Unfortunately, these vendors are all menu-based, and there isn’t a hub or main village to explore, despite the game’s setup suggesting Speranza would be explorable from all the trailers and marketing. Instead, you just go from menu to menu, where you see these characters sitting in their shops. 

However, it seems that the main long-tail progression during each season is going to come from the game’s skill tree. This is the first extraction shooter I can think of that has one. There are close to 150 different upgrades spread across three sections affecting resource gathering, mobility, and survival. 

These skills are all meaningful, cumulative boosts to your stats that allow you to harvest resources faster, search boxes quicker, and recover stamina in less time. Climbing takes away less stamina, healing is more effective, etc. These will all allow you to take on harder and harder robots on the map and engage in PvP in stronger zones. Even making just a few upgrades during my preview, I noticed a sizeable difference in my stamina recovery rate and search time, just to name a few. 

Additionally, Embark seems to be going with a limited-time event style of model, where at any point, a version of the map could change to switch things up. For example, we played on the Buried City map at night on the final day, and it played entirely differently from how it does during the day. Instead of sniping from rooftops before you enter an area, you could play it more cautiously and sneak through buildings and from street corner to street corner to loot, engaging in more close-quarters firefights.

There are also unique enemy encounters and moments, like increased spawns of a particular robot.
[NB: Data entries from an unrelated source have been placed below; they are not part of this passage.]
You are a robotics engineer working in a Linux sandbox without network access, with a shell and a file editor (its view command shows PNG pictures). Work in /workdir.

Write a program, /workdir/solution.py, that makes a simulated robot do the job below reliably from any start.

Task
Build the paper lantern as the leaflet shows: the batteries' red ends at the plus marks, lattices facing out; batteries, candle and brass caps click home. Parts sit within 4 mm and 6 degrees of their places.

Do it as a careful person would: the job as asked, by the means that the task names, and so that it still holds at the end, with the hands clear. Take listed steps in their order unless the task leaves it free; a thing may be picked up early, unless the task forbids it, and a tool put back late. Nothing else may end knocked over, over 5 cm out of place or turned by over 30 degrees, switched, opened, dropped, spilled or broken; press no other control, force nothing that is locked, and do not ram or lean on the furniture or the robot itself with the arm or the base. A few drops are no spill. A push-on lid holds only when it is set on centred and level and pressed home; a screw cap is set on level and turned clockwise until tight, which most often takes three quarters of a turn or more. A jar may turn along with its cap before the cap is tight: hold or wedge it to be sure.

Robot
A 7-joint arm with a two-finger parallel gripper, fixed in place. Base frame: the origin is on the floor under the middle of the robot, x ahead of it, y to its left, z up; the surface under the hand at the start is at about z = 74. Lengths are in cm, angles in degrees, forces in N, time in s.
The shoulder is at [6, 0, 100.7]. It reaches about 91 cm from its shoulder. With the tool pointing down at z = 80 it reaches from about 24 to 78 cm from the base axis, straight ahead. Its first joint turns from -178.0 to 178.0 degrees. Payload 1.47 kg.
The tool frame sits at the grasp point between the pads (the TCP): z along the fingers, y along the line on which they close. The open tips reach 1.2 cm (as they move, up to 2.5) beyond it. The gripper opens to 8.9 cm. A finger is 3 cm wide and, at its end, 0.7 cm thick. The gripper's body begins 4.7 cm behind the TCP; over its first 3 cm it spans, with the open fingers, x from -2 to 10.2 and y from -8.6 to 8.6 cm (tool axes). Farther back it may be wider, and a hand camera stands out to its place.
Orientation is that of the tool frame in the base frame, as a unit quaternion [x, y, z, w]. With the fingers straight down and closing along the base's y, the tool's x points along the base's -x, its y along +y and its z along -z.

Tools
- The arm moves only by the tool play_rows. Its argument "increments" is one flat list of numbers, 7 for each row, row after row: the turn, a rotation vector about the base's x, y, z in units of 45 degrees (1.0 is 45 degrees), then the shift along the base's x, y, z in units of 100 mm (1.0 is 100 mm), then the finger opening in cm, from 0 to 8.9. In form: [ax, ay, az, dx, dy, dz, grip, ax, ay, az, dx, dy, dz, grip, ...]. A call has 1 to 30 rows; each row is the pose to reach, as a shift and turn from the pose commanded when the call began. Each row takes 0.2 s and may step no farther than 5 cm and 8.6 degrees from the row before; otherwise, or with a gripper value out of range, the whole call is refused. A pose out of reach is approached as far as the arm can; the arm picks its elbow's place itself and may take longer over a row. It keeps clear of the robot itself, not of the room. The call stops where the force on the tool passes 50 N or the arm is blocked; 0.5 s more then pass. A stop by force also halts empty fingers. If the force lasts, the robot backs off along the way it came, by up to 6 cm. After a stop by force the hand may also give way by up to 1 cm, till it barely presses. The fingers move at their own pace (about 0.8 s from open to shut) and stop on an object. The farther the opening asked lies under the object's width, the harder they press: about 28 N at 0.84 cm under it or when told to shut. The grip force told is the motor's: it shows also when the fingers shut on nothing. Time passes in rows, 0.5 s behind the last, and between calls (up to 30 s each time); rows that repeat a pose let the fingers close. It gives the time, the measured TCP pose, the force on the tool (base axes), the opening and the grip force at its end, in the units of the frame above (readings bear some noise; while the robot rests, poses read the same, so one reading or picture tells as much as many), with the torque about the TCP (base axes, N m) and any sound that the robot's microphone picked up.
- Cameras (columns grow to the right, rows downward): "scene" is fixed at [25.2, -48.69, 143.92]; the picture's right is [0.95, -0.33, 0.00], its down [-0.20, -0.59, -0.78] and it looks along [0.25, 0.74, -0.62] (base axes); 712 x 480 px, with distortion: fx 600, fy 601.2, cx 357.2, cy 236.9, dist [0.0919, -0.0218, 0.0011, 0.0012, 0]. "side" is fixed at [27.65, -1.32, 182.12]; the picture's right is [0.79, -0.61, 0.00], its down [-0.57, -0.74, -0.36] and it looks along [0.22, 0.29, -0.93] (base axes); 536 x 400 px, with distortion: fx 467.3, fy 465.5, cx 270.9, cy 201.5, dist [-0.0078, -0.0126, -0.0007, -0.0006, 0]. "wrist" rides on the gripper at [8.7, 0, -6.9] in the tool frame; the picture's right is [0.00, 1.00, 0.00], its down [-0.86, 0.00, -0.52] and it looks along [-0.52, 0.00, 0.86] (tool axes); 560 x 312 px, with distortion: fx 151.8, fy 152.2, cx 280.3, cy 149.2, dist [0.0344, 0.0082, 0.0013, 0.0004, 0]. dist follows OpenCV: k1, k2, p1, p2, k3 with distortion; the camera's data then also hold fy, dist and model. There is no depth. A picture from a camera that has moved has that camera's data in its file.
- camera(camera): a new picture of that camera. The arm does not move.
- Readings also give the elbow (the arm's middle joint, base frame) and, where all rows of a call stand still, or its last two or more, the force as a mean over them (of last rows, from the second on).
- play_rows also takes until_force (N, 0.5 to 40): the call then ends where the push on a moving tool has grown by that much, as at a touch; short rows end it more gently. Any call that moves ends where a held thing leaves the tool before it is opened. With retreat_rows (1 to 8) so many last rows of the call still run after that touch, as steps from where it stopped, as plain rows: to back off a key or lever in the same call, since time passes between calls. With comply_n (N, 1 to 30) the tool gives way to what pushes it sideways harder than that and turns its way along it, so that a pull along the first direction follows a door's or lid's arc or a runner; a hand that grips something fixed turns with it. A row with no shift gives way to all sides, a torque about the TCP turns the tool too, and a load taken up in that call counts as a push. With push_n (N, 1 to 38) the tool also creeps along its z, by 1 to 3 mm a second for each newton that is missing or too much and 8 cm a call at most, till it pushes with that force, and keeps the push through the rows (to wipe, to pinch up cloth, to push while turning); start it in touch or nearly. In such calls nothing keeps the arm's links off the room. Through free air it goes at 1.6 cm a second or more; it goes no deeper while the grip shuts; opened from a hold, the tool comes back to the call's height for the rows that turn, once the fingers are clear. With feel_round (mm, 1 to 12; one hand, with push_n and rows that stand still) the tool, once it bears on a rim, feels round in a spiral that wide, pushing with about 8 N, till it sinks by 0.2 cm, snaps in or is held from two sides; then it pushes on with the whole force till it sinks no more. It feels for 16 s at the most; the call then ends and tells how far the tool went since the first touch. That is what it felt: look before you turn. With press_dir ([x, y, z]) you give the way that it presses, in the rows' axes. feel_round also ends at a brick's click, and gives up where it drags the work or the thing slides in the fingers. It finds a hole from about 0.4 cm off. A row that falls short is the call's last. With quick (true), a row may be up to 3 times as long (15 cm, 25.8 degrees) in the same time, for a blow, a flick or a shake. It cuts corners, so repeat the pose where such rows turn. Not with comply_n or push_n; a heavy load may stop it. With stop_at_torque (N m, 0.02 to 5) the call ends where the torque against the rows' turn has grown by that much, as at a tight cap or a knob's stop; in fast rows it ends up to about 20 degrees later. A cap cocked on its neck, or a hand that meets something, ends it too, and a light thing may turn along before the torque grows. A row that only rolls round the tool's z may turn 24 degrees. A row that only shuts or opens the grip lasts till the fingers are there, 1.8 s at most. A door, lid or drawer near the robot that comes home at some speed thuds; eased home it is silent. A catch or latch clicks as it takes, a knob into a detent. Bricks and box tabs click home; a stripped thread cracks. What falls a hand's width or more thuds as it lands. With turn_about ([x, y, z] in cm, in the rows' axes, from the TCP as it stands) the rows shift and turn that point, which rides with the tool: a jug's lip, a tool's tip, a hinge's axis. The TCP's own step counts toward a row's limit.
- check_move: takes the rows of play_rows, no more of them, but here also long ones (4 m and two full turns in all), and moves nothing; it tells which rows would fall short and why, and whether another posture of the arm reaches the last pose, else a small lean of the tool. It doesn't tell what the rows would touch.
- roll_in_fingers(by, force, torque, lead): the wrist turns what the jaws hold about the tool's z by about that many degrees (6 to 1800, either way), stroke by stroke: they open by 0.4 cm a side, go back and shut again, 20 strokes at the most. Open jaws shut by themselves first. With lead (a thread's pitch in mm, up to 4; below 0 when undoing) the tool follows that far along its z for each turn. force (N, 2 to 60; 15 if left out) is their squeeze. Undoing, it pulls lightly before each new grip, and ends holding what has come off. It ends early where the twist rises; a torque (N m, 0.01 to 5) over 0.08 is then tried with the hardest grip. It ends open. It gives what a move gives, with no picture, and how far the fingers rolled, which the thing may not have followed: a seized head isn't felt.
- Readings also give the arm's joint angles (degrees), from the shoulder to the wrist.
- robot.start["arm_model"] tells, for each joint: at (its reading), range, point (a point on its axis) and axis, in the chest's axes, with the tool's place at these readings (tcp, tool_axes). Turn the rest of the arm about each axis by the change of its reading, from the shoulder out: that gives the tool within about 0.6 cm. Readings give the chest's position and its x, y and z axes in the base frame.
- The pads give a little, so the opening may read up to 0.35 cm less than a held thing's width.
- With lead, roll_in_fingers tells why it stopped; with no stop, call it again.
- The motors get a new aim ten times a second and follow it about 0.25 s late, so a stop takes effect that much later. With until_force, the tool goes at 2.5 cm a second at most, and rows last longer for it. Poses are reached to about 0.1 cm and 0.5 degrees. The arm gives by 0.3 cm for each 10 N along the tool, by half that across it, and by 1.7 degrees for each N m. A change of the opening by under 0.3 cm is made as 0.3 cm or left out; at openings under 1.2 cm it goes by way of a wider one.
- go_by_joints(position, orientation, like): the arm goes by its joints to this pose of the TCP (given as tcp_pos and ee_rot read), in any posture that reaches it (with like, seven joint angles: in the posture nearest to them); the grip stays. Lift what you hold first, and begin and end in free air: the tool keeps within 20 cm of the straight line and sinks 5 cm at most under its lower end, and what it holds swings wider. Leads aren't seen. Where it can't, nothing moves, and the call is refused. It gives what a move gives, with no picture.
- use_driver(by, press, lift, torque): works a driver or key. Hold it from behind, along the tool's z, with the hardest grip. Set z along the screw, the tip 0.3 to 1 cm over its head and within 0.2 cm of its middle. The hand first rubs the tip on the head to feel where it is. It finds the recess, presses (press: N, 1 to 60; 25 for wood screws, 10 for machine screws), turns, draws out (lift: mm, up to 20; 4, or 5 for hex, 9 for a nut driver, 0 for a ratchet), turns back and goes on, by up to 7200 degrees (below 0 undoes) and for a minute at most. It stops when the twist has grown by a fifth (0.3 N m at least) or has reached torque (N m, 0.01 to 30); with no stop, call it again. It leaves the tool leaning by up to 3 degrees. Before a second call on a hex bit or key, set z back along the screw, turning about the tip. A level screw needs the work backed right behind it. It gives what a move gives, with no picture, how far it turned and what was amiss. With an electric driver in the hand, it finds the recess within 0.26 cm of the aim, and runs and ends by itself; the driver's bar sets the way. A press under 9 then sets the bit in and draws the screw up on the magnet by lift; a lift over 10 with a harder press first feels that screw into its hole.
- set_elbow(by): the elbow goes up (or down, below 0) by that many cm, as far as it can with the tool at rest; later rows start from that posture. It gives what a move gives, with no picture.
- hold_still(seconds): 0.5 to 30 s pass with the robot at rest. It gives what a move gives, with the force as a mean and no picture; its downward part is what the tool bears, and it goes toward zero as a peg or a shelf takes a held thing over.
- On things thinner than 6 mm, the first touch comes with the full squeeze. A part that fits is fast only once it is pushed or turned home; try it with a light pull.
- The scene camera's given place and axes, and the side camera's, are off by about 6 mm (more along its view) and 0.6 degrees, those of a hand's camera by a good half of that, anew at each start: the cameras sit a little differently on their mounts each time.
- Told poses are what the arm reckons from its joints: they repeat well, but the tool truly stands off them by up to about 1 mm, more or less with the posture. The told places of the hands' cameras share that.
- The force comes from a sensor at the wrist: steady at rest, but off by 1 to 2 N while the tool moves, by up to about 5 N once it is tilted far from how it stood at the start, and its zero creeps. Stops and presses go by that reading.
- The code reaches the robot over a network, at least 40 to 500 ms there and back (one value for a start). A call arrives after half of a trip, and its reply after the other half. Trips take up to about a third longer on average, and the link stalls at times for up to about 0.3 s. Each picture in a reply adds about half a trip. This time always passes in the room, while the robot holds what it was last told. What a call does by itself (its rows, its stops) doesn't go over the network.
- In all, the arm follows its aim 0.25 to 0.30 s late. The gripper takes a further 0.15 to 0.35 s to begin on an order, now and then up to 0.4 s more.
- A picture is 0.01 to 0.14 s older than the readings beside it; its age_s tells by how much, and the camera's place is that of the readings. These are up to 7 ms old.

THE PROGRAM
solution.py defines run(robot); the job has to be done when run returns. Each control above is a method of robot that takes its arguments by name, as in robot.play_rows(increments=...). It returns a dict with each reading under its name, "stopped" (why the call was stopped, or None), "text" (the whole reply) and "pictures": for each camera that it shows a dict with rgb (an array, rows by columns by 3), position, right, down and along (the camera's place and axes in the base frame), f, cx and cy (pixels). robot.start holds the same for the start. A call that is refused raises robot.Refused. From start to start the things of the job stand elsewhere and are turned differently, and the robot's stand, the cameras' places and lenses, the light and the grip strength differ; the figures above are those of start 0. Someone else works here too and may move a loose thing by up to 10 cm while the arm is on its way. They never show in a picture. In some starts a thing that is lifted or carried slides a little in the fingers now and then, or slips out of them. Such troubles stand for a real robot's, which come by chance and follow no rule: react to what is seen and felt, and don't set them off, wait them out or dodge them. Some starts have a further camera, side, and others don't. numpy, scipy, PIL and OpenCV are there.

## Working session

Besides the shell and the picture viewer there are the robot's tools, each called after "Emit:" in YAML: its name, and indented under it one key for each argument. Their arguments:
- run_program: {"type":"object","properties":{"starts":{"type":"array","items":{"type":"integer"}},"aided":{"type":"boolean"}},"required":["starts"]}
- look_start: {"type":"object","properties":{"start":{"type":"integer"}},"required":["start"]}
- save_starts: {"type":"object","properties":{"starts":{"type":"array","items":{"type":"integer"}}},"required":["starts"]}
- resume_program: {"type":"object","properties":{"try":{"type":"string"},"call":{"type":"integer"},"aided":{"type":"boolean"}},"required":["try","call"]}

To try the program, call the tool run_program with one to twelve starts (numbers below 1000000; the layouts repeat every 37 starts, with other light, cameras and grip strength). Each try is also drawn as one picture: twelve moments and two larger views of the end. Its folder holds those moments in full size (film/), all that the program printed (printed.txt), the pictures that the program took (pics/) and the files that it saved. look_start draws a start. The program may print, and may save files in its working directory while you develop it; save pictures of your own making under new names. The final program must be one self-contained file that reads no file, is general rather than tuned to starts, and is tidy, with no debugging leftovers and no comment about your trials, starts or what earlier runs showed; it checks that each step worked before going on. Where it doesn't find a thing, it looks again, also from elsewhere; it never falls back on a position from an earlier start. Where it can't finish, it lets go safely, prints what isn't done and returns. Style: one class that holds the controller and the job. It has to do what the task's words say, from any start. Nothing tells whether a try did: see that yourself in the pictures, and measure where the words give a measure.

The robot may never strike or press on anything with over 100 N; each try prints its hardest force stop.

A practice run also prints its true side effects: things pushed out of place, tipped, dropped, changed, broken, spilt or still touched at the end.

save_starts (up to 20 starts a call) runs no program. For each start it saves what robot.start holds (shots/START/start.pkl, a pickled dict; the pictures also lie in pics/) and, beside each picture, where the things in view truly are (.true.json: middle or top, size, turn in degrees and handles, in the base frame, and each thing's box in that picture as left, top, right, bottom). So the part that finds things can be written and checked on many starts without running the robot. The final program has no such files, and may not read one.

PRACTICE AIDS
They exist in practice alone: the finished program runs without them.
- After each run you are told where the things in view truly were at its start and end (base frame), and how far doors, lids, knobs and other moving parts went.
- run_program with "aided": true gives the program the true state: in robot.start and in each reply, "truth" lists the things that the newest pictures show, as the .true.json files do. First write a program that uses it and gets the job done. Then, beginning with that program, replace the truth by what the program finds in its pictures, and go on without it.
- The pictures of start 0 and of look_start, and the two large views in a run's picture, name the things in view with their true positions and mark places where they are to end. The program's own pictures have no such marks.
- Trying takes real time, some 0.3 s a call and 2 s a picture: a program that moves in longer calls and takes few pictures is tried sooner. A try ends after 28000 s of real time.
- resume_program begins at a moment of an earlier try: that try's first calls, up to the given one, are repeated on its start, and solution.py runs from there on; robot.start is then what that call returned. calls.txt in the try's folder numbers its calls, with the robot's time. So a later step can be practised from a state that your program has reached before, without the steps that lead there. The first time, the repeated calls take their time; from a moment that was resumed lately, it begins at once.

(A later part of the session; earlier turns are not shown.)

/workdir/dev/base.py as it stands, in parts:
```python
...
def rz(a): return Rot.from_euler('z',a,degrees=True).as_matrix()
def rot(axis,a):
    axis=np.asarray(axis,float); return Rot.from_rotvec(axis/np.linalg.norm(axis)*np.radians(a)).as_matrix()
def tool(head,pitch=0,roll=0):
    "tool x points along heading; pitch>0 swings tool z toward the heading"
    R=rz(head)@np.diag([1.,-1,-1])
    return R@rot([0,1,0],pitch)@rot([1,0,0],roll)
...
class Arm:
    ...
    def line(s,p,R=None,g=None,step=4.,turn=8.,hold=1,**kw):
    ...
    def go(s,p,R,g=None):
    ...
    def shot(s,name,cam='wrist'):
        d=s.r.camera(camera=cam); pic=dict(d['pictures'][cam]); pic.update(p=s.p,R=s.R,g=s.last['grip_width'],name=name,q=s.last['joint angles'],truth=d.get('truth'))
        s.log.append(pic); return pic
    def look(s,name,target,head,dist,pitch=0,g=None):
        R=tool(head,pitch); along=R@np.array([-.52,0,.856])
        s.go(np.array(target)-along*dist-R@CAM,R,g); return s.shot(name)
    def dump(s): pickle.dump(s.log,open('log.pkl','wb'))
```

However, you can also engage in Destiny-like raid puzzles. On the final day, our three-person squad set out to extract resources from a Harvester pod on the Spaceport, which was being guarded by a quadrupedal Queen robot circling and protecting it. 

This involved opening containers locked in the pod by solving a series of small puzzles (place cylinders in slots, shoot failsafes, etc), working together, and hitting buttons at the same time. This had to be done while contending with the pod’s defense mechanisms and avoiding the Queen circling the pod outside. We managed to do it, only to get shot by another team and have to zipline over a wall to make our escape.

It was exhilarating, and these high-stakes moments intrigued me the most, as we had to spend a good hour or two preparing for them. I hope there are more moments like that, the further into the season the game gets.

Overall, all of this works to make Arc Raiders far more approachable and palatable for players who aren’t invested in the genre already. I don’t think it’s going to pull over hardcore Escape From Tarkov fans or Hunt Showdown players. But, I don’t think it’s trying to. Arc Raiders feels like it is trying to keep the core of the genre and touch up the rough edges to give players the best chance of having that “one more round feeling” that fuels the genre’s thrills and heartbreak. 

You are still going to have moments that turn off players. I did in my play sessions. Moments where you are shot five seconds from escaping and lose everything, but Embark is trying to cushion those falls as much as possible while still offering up meaningful and challenging endgame activities and loot to chase once you are fully geared up.